About Caption Health
Caption Health’s mission is to detect disease early – when there is the highest potential for impact – by leveraging artificial intelligence and ultrasound. Our breakthrough AI platform enables any healthcare professional to perform high-quality ultrasound exams for early disease detection, in convenient and lower-cost outpatient settings including patients’ homes. It was recognized as one of TIME’s 100 Best Inventions of 2021 and one of Fast Company’s Next Big Things in Health Tech.
Through our work with health plans, providers, patients, and industry partners, we are transforming care, expanding access, and reducing costs.
We are seeking an experienced Machine Learning Engineer to join our team and make an impact!
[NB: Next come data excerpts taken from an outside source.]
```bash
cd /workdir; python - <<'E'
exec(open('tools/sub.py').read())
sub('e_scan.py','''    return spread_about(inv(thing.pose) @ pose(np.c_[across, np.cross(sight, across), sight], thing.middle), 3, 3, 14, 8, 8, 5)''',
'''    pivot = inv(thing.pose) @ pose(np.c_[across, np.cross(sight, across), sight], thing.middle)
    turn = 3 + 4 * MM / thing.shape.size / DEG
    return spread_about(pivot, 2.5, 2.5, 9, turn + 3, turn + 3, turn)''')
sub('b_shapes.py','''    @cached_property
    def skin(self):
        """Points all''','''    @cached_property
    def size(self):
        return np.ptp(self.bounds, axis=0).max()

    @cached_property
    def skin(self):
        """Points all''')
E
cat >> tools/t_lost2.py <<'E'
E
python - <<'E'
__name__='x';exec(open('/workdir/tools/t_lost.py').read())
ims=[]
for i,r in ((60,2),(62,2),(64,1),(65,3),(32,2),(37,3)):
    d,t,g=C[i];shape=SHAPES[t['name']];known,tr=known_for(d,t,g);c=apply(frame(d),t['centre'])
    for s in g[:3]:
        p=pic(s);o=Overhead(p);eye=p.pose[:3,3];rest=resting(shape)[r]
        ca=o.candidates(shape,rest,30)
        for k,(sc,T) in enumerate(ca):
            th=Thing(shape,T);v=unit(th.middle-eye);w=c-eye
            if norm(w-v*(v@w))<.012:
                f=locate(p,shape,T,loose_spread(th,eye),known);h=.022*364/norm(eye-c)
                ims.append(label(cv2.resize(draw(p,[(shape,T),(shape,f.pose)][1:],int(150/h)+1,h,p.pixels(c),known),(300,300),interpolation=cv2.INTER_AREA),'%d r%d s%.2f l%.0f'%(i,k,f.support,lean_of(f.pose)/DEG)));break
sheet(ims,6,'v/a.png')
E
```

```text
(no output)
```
This role is responsible for developing, benchmarking, validating, and deploying a wide variety of deep neural network architectures for the purpose of extracting clinically-relevant knowledge from ultrasound images.
Responsibilities
- Develop deep learning model training and testing pipelines to assess the performance on clinically-relevant image processing tasks.
- Organize data for labeling and annotation and subsequently integrate datasets into training pipelines as part of an iterative model improvement process.
- Keep up with literature on state-of-the-art deep learning techniques in order to implement the latest into our networks and pipelines.
- Develop machine-learning algorithms on a breadth of software frameworks (Keras, TensorFlow, PyTorch, scikit-learn).
- Contribute to deployment of models on a diversity of hardware platforms, including mobile devices.
- Read relevant medical literature to be able to develop sound validation procedures/metrics.
- Share theoretical and practical ideas in deep learning and machine learning with the rest of the team.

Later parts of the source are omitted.